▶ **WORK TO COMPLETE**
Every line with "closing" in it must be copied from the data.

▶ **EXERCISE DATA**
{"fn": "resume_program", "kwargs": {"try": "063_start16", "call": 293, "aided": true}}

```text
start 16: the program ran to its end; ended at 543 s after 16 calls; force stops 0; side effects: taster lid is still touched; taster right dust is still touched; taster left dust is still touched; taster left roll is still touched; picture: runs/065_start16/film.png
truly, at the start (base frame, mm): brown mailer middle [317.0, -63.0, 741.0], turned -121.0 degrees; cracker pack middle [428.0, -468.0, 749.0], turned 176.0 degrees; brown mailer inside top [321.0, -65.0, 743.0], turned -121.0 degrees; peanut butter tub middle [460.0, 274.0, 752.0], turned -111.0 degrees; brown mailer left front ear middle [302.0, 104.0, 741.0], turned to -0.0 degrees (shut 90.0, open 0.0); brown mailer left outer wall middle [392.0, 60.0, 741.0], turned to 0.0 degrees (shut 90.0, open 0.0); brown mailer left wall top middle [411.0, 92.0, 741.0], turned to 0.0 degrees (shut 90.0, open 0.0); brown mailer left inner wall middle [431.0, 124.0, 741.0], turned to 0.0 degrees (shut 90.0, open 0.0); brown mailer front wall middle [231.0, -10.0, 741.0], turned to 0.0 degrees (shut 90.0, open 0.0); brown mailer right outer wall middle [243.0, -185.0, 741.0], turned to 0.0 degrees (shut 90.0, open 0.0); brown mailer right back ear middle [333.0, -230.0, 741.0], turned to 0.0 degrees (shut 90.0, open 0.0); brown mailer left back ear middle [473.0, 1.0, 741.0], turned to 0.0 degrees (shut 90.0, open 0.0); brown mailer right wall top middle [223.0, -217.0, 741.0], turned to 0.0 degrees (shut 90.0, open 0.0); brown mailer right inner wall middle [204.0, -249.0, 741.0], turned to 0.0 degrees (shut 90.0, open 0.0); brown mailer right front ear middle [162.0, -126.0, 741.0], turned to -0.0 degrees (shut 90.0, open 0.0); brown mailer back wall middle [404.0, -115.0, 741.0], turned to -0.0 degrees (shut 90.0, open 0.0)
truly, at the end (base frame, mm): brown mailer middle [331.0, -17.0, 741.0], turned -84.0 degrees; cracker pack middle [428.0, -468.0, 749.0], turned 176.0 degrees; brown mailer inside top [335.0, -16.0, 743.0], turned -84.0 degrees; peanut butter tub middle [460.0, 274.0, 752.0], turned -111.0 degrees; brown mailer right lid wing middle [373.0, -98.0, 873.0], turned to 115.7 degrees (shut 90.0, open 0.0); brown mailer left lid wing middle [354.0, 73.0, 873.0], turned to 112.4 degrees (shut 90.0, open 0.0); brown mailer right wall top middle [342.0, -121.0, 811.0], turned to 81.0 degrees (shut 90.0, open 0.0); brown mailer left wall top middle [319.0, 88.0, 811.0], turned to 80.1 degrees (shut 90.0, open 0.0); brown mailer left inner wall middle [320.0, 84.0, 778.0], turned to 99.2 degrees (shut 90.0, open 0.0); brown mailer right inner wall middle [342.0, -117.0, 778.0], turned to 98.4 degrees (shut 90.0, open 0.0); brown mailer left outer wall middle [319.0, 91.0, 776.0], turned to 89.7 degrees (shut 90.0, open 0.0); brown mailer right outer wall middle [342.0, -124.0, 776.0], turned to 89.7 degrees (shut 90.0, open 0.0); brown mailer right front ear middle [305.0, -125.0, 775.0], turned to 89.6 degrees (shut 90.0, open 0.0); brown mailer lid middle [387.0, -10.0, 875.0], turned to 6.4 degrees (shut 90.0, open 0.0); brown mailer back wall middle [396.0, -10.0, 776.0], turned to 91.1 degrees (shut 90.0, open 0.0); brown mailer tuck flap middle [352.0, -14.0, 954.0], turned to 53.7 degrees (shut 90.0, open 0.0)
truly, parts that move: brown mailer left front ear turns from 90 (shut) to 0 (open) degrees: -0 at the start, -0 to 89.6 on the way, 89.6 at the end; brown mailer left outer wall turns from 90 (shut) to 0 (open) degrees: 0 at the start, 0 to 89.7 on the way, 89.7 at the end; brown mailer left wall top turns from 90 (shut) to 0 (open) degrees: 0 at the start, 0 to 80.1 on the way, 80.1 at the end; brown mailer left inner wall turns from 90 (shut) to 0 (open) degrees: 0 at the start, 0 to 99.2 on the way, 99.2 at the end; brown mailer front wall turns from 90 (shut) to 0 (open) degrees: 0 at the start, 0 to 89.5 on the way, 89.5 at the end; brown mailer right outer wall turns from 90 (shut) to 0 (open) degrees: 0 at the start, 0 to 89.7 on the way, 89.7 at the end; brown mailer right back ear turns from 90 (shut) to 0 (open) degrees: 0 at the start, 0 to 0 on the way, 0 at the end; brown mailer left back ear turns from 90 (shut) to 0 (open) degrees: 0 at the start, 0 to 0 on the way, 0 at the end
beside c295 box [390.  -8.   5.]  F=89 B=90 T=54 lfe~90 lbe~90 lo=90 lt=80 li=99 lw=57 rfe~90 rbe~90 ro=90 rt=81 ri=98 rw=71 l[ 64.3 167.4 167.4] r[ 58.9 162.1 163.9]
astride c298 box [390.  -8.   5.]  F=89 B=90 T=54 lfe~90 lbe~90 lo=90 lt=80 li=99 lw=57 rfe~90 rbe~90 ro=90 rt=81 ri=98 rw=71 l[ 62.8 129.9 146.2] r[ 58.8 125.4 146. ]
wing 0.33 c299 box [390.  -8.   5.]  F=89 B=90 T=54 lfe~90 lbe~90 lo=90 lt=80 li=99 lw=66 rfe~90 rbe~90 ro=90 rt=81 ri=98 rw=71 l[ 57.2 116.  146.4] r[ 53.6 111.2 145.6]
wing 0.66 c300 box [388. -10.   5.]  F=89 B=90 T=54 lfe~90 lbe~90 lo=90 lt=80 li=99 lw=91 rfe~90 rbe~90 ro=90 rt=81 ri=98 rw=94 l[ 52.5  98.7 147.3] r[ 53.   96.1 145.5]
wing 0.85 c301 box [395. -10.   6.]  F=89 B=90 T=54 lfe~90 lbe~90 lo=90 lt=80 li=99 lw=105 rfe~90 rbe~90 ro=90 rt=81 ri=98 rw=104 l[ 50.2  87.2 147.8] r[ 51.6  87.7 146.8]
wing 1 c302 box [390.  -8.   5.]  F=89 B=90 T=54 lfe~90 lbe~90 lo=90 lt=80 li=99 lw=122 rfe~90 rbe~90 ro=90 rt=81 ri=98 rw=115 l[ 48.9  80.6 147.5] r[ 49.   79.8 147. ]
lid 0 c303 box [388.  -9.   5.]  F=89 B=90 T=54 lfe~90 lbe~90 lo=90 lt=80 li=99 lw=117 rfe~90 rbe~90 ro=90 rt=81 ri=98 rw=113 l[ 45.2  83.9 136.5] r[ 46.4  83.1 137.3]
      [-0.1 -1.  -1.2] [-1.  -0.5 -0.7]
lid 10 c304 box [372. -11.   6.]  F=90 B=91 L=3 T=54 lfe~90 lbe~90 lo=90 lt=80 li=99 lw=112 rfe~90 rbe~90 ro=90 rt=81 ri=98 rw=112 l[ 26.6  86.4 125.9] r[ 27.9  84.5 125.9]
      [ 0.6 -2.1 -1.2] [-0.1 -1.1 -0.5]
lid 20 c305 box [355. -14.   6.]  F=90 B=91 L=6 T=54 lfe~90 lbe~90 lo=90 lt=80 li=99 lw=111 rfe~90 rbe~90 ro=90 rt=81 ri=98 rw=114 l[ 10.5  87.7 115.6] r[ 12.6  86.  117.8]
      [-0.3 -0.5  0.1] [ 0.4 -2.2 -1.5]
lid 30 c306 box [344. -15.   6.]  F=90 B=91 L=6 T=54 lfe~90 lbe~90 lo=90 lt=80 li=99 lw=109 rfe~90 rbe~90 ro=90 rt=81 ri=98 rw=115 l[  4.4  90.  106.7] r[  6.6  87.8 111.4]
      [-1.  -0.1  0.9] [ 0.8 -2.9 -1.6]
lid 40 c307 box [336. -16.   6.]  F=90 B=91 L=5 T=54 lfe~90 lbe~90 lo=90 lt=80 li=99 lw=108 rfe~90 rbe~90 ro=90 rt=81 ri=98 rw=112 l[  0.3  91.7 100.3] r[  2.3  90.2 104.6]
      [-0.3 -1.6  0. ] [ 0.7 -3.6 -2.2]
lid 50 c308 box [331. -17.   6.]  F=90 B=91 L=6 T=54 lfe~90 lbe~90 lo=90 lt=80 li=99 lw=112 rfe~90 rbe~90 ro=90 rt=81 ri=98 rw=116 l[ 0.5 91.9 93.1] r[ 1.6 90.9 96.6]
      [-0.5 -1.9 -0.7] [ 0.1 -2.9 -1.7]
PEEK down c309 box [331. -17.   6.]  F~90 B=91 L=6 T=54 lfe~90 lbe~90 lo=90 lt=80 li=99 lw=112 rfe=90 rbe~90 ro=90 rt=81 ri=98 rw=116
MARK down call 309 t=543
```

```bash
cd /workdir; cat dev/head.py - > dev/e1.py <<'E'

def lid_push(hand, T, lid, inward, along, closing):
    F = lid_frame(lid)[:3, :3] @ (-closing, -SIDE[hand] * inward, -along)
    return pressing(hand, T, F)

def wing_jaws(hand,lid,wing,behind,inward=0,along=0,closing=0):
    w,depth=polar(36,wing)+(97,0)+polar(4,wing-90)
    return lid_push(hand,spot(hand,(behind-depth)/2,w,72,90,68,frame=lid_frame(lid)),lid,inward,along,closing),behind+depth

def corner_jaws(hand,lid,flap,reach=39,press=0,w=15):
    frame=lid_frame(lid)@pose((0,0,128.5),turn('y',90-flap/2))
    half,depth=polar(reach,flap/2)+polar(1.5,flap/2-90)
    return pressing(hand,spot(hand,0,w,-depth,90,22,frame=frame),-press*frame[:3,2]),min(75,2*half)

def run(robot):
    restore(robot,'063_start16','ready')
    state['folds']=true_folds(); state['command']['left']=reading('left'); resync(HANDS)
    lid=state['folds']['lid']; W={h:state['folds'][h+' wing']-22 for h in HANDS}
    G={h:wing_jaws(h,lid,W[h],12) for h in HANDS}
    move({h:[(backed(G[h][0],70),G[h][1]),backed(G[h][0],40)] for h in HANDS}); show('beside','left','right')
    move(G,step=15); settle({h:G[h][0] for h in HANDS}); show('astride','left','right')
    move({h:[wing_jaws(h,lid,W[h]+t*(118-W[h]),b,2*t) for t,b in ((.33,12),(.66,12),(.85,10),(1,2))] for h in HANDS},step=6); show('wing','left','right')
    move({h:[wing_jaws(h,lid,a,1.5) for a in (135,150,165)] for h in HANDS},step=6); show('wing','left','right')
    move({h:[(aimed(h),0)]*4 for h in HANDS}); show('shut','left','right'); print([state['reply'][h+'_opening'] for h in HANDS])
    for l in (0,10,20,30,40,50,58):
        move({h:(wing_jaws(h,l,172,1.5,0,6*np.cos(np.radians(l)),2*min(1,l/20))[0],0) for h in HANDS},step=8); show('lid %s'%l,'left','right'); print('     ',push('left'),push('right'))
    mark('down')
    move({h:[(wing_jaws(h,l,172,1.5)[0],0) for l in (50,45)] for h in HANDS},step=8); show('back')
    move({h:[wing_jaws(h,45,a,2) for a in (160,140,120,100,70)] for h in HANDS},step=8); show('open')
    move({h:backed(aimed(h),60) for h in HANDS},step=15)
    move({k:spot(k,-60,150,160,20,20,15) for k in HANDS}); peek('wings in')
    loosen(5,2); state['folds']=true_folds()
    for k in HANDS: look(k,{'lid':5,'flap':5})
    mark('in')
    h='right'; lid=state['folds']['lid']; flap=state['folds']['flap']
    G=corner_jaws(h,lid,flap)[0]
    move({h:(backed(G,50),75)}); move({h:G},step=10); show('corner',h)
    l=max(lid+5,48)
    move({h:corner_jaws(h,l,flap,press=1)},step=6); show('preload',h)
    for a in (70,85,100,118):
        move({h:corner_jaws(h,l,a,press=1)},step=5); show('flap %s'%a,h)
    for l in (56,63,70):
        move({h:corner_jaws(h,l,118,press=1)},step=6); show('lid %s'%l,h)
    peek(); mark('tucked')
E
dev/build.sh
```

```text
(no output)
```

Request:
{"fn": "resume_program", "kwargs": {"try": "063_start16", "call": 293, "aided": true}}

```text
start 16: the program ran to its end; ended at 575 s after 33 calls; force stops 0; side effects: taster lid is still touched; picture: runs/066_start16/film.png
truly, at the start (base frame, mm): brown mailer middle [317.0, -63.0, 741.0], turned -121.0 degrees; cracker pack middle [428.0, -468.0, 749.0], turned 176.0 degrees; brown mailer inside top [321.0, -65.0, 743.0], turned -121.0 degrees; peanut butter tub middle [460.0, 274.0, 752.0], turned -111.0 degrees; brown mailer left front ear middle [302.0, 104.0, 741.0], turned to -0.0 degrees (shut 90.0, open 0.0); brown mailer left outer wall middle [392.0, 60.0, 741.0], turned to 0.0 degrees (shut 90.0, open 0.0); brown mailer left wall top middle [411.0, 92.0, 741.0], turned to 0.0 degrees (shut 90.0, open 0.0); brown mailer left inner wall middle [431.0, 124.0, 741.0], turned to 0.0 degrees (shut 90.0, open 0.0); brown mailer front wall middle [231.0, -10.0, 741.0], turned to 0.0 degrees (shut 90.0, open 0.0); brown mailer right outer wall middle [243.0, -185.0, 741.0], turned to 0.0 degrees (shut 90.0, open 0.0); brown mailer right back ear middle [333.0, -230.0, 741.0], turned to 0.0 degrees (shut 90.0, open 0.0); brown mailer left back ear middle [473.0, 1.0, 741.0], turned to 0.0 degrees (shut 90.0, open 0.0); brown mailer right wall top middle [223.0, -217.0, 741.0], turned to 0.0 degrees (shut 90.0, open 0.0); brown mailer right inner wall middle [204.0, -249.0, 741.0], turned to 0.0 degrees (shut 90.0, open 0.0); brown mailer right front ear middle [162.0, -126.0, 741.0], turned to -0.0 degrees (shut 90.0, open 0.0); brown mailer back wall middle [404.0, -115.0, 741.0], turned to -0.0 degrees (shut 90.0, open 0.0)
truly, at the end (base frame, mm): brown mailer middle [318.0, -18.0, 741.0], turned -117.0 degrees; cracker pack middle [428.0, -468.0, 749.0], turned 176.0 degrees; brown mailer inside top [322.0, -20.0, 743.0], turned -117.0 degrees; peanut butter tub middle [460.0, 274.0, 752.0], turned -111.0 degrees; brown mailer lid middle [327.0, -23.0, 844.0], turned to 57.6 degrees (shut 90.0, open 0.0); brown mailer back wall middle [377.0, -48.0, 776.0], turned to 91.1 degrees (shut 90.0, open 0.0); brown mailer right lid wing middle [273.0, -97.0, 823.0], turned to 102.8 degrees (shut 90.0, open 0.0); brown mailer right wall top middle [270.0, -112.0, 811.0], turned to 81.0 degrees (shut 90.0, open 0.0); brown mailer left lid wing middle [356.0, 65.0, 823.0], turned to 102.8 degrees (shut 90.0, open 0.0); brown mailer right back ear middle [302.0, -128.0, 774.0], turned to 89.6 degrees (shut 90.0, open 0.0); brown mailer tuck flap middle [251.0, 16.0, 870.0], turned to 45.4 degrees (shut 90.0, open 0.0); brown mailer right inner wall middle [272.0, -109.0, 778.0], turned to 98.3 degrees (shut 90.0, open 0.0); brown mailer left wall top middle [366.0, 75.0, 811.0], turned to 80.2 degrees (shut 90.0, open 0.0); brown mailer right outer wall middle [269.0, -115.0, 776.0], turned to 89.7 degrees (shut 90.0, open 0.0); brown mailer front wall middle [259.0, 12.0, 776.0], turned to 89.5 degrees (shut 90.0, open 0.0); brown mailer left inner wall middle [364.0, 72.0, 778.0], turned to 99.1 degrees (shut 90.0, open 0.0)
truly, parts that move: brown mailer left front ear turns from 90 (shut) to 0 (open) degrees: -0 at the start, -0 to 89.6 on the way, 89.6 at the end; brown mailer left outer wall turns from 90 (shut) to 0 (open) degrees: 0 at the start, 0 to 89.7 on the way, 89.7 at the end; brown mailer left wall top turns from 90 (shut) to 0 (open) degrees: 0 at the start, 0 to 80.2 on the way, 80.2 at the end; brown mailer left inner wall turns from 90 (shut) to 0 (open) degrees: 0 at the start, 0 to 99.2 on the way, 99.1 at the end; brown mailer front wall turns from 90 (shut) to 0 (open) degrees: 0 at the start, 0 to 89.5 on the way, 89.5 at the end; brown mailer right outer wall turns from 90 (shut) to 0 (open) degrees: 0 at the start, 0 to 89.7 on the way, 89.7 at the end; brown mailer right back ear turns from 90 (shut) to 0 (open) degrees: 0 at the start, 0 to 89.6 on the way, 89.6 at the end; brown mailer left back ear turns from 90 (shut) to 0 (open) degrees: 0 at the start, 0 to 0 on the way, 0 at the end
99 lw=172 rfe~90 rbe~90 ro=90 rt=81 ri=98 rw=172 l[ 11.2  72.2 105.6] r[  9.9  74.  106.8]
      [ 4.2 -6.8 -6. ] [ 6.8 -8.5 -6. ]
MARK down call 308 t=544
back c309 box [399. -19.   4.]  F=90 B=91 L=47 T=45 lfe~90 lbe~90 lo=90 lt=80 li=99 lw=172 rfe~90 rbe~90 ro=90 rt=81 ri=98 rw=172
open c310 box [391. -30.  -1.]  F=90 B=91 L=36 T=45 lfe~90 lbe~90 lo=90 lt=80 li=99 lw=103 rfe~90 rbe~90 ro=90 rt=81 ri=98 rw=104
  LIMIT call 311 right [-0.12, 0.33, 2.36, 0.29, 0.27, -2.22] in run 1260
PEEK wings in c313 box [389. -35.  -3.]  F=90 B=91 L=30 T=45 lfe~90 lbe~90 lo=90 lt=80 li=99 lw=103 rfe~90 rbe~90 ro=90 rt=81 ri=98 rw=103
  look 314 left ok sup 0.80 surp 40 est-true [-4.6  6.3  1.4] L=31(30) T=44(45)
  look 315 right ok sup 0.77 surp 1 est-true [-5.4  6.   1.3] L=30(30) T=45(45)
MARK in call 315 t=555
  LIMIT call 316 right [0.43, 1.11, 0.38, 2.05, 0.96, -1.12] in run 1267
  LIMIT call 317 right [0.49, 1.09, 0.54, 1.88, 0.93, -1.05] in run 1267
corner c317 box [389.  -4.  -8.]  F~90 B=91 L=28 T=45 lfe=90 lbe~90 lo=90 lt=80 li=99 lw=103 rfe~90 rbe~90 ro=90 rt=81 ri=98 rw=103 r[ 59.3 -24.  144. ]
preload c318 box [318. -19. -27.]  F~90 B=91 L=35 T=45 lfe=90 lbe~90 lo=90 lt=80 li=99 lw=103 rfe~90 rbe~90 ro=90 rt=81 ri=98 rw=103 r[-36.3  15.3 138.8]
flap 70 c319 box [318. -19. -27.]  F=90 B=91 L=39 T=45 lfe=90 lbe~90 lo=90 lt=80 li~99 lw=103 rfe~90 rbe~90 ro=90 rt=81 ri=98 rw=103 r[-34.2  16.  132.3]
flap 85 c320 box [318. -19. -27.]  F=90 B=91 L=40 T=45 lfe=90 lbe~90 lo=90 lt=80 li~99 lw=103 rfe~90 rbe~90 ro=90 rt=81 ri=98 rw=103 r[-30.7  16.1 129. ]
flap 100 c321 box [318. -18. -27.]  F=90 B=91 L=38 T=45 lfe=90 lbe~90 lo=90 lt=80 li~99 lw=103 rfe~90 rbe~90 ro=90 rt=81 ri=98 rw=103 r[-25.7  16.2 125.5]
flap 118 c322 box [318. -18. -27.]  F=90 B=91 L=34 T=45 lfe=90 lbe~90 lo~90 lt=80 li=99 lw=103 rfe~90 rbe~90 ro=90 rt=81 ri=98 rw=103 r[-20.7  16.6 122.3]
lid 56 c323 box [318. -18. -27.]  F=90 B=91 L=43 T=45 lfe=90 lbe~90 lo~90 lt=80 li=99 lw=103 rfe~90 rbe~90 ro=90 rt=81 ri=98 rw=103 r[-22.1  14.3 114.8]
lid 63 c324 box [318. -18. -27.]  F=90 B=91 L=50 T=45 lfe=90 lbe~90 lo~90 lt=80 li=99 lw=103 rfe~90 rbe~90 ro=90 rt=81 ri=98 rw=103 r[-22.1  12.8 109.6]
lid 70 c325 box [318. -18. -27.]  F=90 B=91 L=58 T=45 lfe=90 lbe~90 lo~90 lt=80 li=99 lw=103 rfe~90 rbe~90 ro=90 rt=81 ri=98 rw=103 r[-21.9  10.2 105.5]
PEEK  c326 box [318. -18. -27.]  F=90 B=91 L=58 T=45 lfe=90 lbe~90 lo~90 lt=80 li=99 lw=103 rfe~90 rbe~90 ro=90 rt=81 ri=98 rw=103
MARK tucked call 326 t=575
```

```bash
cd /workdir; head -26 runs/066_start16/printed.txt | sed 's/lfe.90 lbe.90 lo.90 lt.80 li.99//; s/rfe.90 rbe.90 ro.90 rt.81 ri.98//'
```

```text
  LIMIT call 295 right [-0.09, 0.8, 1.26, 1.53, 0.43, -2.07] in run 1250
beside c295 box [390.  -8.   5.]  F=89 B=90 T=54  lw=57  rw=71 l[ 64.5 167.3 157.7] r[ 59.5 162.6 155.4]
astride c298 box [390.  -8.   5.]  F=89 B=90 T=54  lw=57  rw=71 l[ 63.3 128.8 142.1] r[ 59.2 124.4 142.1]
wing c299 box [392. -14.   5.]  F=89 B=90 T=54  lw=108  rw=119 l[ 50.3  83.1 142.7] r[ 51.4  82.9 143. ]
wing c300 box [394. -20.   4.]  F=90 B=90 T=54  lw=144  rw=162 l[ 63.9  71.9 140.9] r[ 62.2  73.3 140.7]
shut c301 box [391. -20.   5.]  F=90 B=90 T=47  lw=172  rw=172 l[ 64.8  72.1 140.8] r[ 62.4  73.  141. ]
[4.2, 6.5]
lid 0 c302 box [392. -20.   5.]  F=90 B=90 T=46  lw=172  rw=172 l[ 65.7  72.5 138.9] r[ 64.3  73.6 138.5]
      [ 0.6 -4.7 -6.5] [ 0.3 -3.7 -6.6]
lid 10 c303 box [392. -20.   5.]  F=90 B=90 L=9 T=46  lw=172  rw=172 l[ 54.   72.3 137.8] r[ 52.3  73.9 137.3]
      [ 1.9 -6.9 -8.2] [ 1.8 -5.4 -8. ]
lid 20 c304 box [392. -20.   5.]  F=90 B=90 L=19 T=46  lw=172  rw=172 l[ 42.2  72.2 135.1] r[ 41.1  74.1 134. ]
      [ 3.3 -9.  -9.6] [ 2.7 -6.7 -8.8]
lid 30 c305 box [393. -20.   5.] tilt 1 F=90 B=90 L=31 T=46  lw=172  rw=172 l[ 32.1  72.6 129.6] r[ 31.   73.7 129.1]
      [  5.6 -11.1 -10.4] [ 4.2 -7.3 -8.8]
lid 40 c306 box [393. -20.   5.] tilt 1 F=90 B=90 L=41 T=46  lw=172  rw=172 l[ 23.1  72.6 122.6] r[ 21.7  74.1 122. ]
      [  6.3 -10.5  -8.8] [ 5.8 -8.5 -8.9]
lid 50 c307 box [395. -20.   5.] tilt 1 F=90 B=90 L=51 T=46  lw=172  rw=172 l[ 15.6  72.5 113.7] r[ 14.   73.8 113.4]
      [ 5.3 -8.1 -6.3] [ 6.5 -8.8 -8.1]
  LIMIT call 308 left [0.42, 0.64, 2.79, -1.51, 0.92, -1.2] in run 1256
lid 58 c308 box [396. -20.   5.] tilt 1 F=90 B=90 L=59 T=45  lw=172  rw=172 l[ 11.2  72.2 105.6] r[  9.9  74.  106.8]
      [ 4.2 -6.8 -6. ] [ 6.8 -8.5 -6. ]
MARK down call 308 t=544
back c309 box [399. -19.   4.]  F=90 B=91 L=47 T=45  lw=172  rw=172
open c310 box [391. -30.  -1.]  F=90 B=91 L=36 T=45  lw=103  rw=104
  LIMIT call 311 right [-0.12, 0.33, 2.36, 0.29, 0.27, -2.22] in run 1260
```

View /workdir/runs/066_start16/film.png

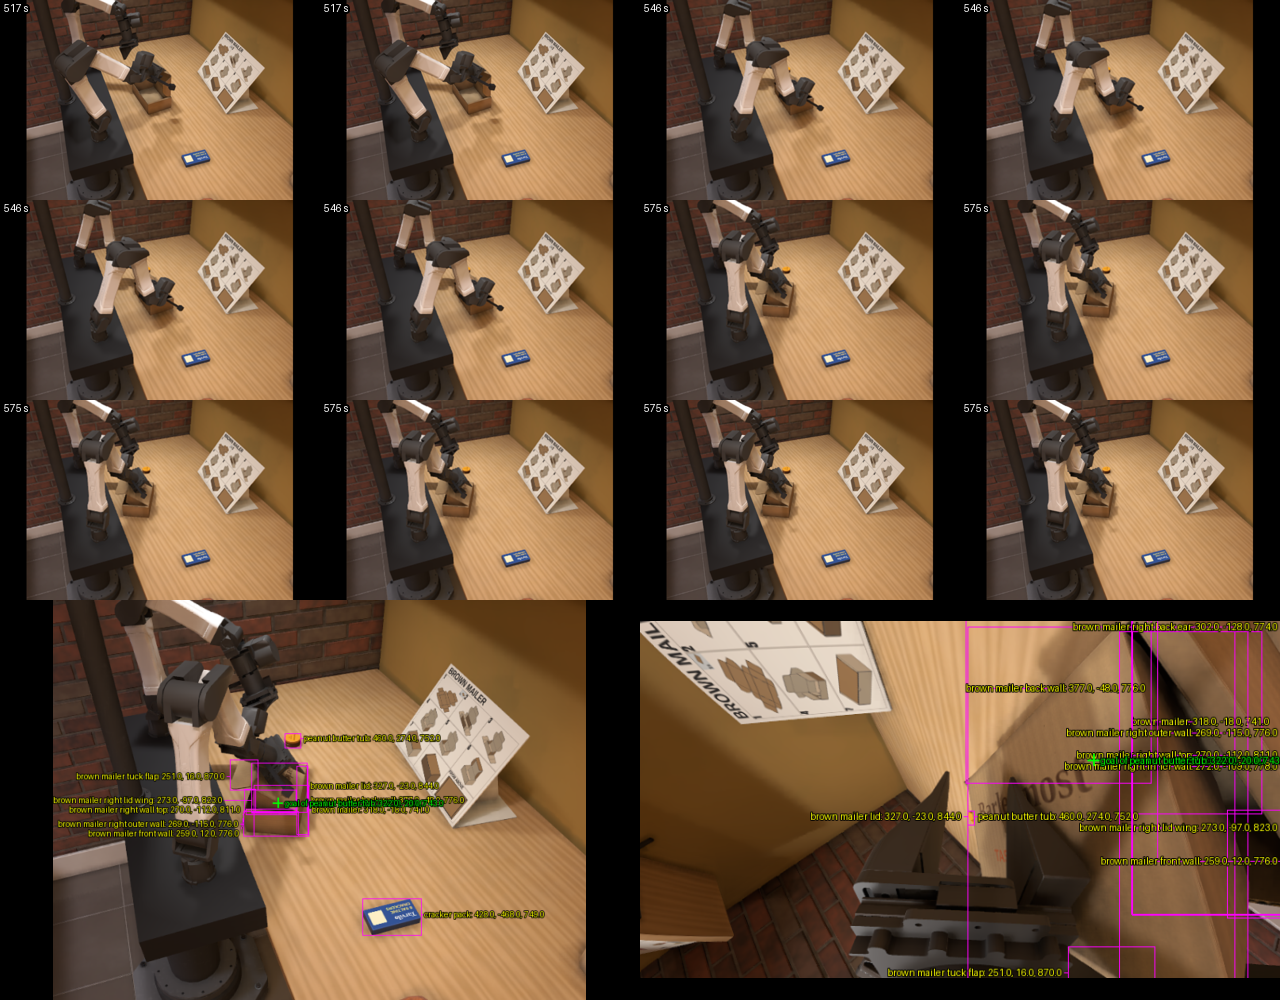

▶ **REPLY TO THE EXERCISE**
def lid_push(hand, T, lid, inward, along, closing):
    F = lid_frame(lid)[:3, :3] @ (-closing, -SIDE[hand] * inward, -along)
def wing_jaws(hand,lid,wing,behind,inward=0,along=0,closing=0):
    return lid_push(hand,spot(hand,(behind-depth)/2,w,72,90,68,frame=lid_frame(lid)),lid,inward,along,closing),behind+depth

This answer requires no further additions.